Hernandez and Bradley had a troubled relationship at this point. Bradley claimed that on February 13, 2013, during the same trip, he woke up in a car with Hernandez pointing a gun at his face. The next morning, police found Bradley lying in a parking lot and bleeding from a bullet hole between his eyes. Bradley survived, but lost his right eye. He did not cooperate with police, and sought revenge.

The pair would trade more than 500 text messages in the next three months, which included death threats and attempts at extortion. Bradley told Hernandez that he had "semiautomatic weapons, bulletproof vests, and a crew that ran six deep". Hernandez's agent tried, unsuccessfully, to settle the matter quietly. Bradley demanded $5 million to keep his silence, and Hernandez countered with $1.5 million. Bradley then asked for $2.5 million. Hernandez did not respond, and went to see his lawyer.

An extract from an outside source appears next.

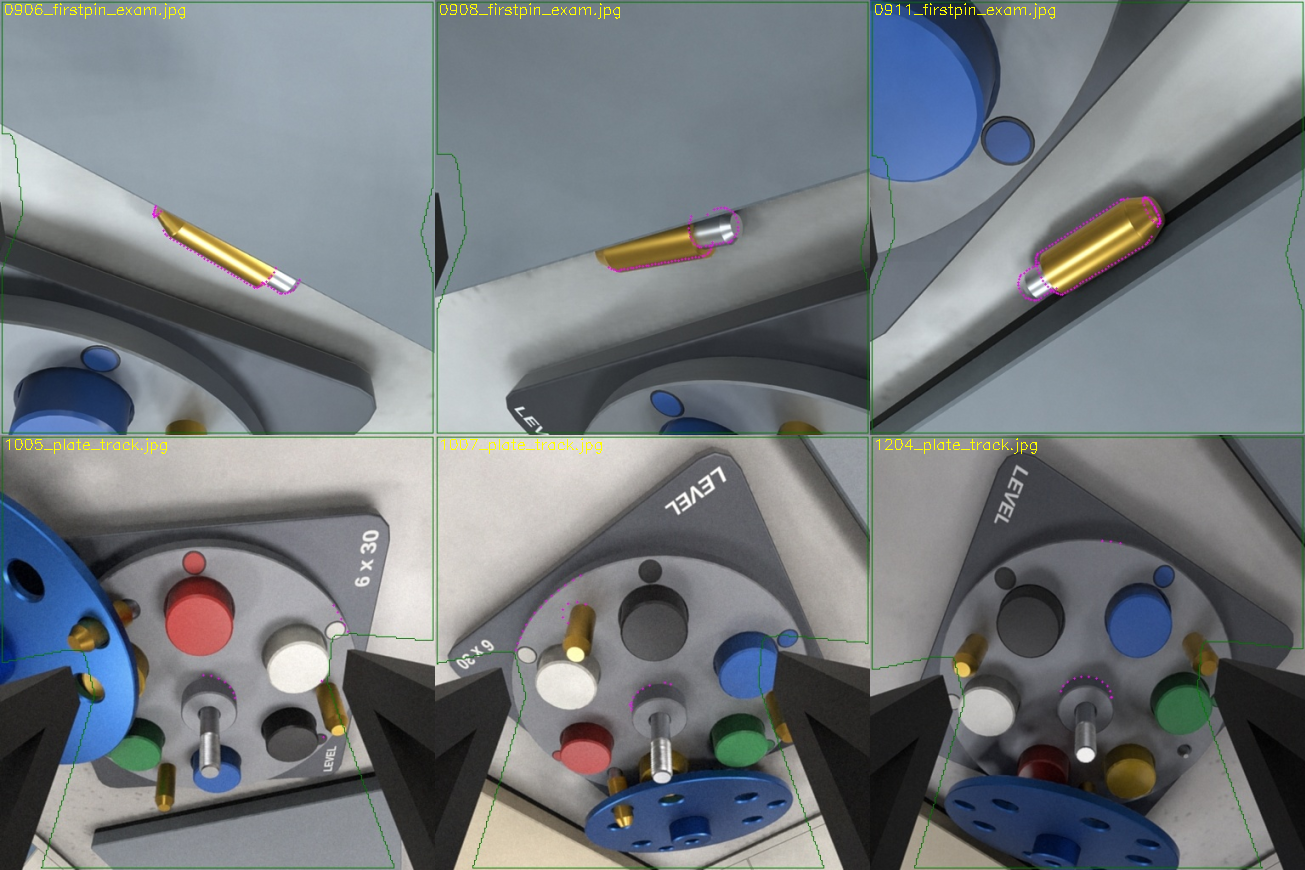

On June 13, 2013, Bradley filed a civil lawsuit for damages against Hernandez in a Florida federal court. He withdrew the suit four days later, giving the two a chance to work out a settlement without the media knowing about it. On September 3, 2013, Hernandez's lawyers filed a postponement request in federal court until his murder charges were resolved. In February 2016, Hernandez reached a settlement with Bradley over the lawsuit. The terms of the settlement were not disclosed.

On May 11, 2015, Hernandez was indicted for witness intimidation in relation to the Bradley shooting, since Bradley was reportedly a witness to the 2012 Boston double homicide. The intimidation charge for Hernandez carried a maximum penalty of ten years in prison. This charge was included in Hernandez's trial for the double homicide, which began on March 1, 2017. During the trial, it was revealed Bradley texted his lawyer about the shooting in a deleted text message, which read:
"Now u sure once I withdraw this lawsuit I wont be held on perjury after I tell the truth about me not recalling anything about who shot me." According to Hernandez, the shooting of Bradley was the result of a drug deal gone wrong. "Aaron was telling us that there was a drug deal that was going on and it went bad and [Alexander Bradley] he was pissed at Aaron for vouching for these guys," his attorney Jose Baez said in an interview.

Hernandez was later acquitted of the charge of witness intimidation by a jury on April 14, 2017. They found Hernandez guilty on one count of illegal possession of firearms and acquitted him of all other charges in the murders of de Abreu and Furtado.

===2013 California incidents===
Hernandez traveled to California with Jenkins and their young daughter in 2013 to have shoulder surgery. While there, Jenkins called the police twice in less than a week, claiming that Hernandez was drunk and violent. In the first incident, Hernandez put his hand through a window. Hernandez's brother and friends later said that there were drugs and guns in the rented apartment, but police determined that Jenkins and the child were not in danger and never searched the premises. D.J. Hernandez found his brother alone on the roof of the building one night, looking defeated and rubbing the barrel of a gun against his face.

==Murder of Odin Lloyd ==

On June 18, 2013, police searched Hernandez's home in connection with an investigation into the shooting death of a friend, Odin Lloyd, whose body was found, with multiple gunshot wounds to the back and chest, in an industrial park about a mile from Hernandez's house.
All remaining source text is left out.